Jess’ Reviews: Paper Towns by John Green May 16, 2016 – Posted in: Blog, Review – Tags: Comedy, Romance, Teen Fiction, YA Fiction
Today I’m reviewing an oldie, but a goodie. John Green is a bestselling author, winner of multiple Michael L. Printz Awards and two of his novels are now major motion pictures.
That sounds all well and good, but does he really live up to the hype? Well, my answer is most definitely “yes”. From the outside, Paper Towns seems like a superficial, cliché example of teenage first love, the kind that makes you want to roll your eyes and throw the book at the wall.

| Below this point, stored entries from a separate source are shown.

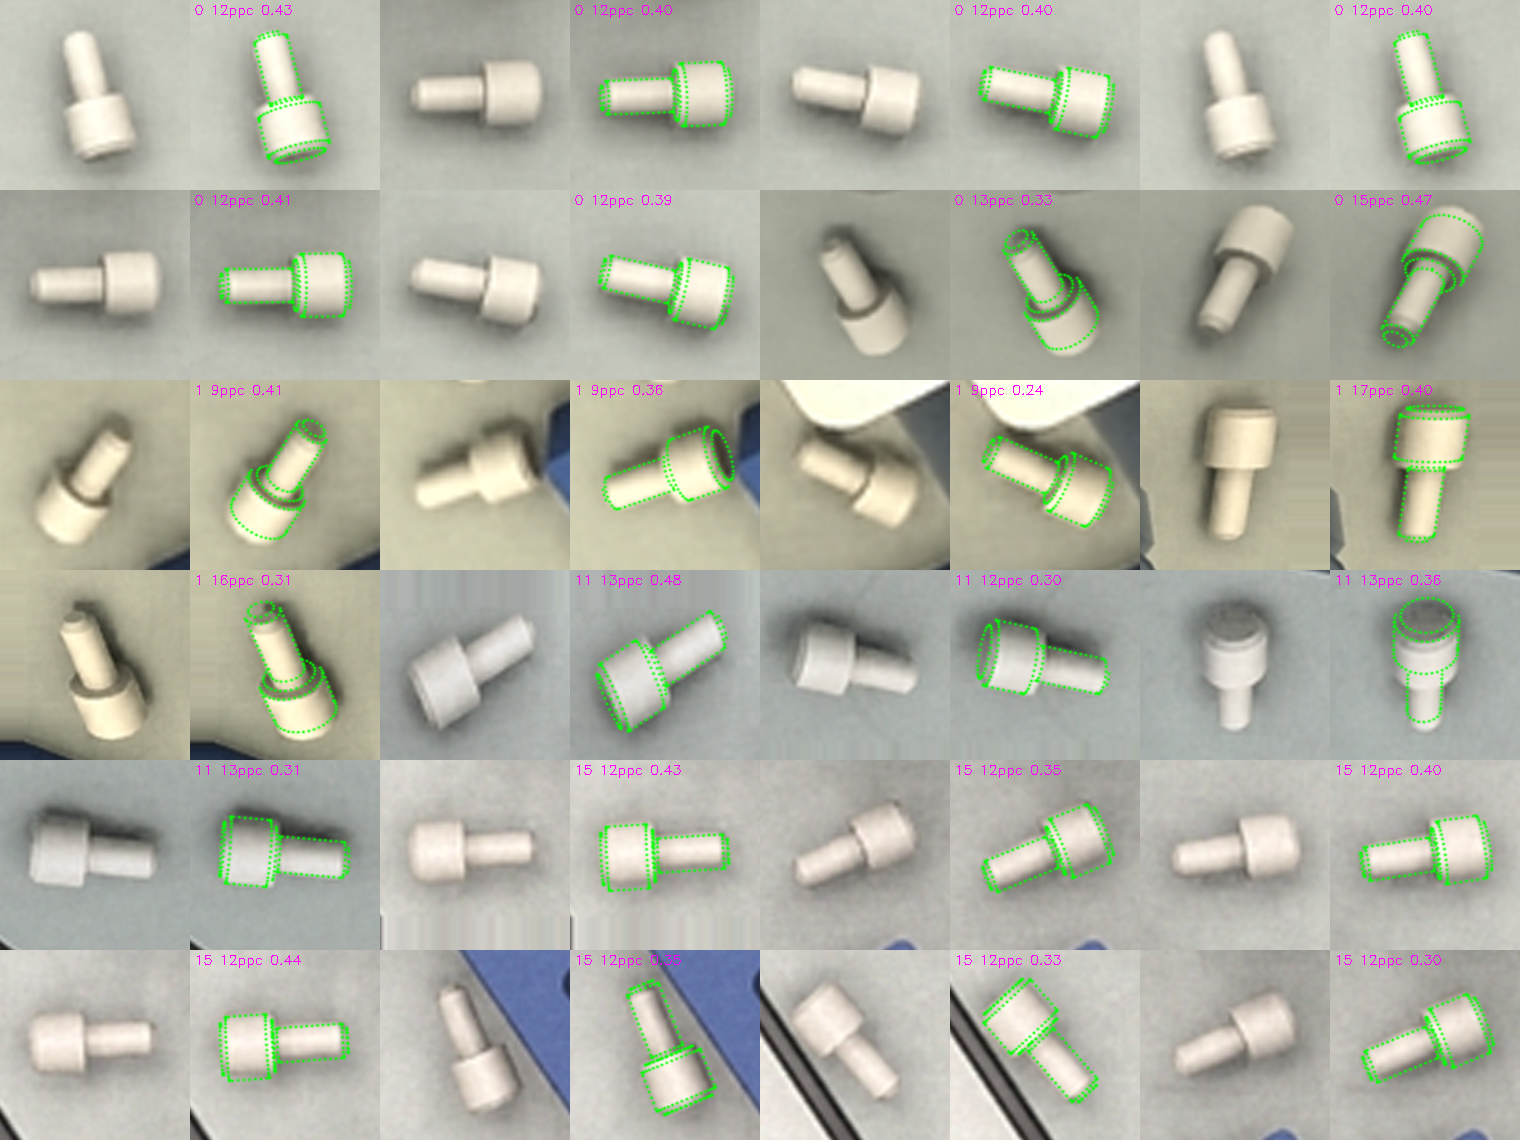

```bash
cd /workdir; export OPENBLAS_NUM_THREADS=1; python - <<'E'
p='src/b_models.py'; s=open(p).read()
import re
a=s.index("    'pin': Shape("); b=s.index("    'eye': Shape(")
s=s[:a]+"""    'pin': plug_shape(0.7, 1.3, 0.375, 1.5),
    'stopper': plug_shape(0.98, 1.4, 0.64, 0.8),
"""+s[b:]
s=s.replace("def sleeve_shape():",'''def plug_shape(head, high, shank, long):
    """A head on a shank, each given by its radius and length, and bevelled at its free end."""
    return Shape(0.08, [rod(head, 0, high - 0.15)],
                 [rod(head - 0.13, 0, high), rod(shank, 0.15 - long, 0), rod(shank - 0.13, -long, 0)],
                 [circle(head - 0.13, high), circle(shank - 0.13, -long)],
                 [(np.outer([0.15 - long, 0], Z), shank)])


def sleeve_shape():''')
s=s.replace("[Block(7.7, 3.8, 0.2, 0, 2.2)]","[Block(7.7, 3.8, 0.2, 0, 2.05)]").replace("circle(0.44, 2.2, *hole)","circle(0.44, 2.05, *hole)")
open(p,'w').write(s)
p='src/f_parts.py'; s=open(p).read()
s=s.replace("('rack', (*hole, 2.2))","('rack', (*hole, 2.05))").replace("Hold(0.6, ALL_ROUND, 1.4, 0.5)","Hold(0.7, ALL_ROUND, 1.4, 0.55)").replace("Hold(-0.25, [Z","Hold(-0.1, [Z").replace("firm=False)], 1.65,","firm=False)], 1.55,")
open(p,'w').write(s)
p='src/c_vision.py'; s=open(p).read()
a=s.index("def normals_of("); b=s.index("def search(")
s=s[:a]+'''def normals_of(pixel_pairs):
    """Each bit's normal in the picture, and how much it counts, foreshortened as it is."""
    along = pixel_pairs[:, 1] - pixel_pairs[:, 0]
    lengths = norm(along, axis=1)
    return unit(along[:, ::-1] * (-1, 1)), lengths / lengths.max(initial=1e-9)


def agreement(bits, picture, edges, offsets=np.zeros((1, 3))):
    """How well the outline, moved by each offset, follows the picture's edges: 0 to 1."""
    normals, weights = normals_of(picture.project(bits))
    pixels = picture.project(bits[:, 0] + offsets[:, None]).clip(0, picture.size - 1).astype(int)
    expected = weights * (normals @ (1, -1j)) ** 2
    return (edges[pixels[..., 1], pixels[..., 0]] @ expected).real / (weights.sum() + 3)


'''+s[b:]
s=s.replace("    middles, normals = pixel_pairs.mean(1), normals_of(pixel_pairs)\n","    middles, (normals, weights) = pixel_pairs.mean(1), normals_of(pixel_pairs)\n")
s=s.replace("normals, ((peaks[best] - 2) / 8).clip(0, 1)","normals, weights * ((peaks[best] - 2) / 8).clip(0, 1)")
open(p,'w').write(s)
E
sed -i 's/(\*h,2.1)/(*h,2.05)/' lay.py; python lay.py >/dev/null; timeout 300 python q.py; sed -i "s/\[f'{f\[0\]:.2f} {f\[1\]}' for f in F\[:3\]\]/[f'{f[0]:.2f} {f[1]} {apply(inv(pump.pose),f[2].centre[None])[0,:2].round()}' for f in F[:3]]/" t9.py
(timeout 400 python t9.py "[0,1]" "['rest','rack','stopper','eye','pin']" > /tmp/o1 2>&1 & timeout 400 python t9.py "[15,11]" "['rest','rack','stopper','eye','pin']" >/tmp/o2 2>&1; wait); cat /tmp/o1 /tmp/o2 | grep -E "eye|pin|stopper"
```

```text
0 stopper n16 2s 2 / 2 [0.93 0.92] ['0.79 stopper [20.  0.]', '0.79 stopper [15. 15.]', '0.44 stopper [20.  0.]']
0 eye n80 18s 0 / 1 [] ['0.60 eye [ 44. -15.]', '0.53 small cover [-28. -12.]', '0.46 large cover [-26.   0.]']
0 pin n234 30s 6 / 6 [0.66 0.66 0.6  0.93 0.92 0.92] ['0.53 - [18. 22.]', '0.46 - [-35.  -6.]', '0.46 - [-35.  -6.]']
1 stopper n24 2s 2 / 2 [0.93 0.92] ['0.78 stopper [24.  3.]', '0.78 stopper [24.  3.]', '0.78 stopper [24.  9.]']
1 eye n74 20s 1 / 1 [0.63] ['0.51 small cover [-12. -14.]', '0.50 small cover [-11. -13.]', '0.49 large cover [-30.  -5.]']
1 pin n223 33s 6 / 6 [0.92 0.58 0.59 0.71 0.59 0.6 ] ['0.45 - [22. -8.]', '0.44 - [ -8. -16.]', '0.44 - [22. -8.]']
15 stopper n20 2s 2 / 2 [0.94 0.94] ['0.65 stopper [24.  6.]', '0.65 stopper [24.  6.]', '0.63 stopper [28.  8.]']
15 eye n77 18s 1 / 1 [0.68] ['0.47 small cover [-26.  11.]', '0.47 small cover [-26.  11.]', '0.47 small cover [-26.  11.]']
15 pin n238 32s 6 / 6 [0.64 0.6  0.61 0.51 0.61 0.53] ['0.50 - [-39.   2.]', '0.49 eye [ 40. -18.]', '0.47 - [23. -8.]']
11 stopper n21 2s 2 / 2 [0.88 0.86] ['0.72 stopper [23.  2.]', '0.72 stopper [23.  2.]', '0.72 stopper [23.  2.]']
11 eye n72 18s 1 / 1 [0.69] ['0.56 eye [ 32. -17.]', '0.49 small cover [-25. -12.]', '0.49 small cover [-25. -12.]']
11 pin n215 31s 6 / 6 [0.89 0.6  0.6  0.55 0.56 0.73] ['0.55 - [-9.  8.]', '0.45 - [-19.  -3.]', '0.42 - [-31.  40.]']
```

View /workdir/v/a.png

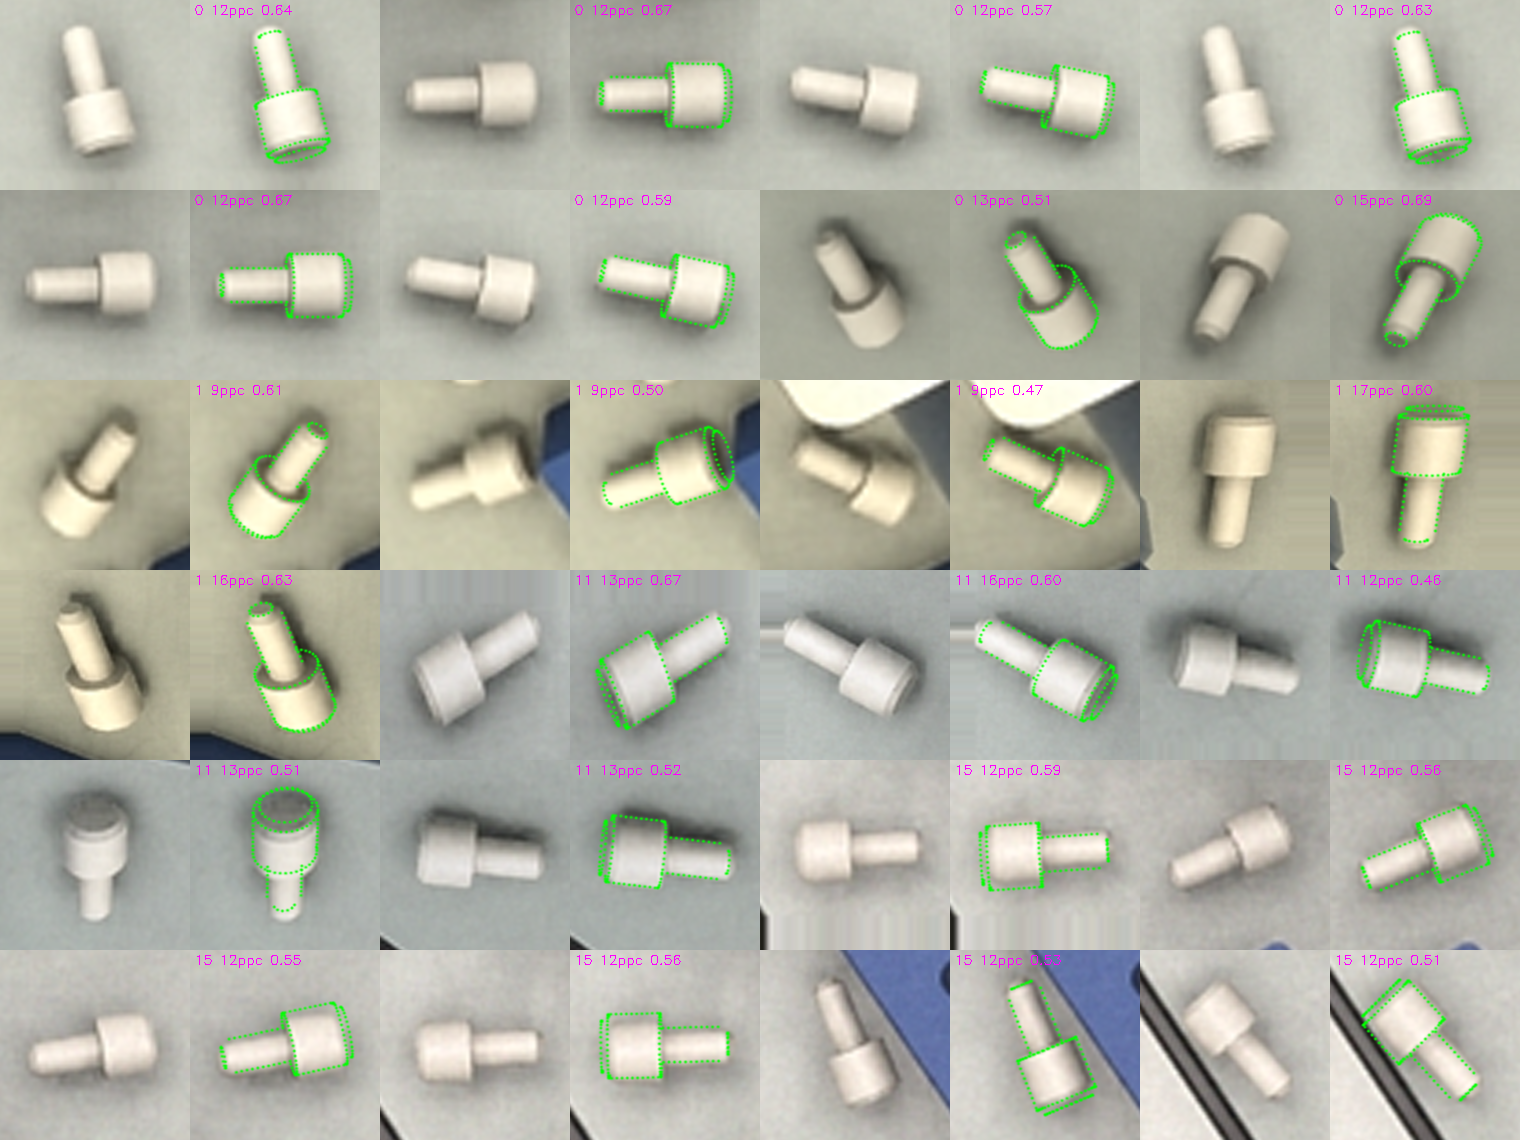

But this novel is actually anything but.
Quentin Jacobsen has spent a lifetime loving the magnificently adventurous Margo Roth Spiegelman from afar. So when she cracks open a window and climbs into his life—dressed like a ninja and summoning him for an ingenious campaign of revenge—he follows. After their all-nighter ends, and a new day breaks, Q arrives at school to discover that Margo, always an enigma, has now become a mystery. But Q soon learns that there are clues—and they’re for him. Urged down a disconnected path, the closer he gets, the less Q sees the girl he thought he knew…
Paper Towns follows the story of Q, and his quest to track down the girl he thinks that he has loved all his life. The plot is light-hearted and humorous, and filled with awesome secondary characters, like Radar, whose parents have the world’s second largest collection of black santa figurines, and Margo herself, who is a complete enigma.
I never really quite knew where this novel was going, which I really enjoyed. The characters were also incredibly human and realistic. I really loved John Green’s depiction of Margo – every character had their own idea of who she was and what made her tick, but no one actually took the time to learn. They were more interested in Margo, the myth and the legend, the perfect popular girl, rather than an average teenage girl with insecurities who has been betrayed by her boyfriend and her friends. Even Q falls into this trap of building Margo up to be what she is not, and I loved this idea of exploring who we think people are and how we imagine them to be, projecting all of our expectations on to them, versus who they truly are – completely independent of us and everything we want from them.
I think this is an important novel for all teenagers to read, to help them explore these ideas of individuality and expectations, and it is packaged so nicely in a funny, exciting novel.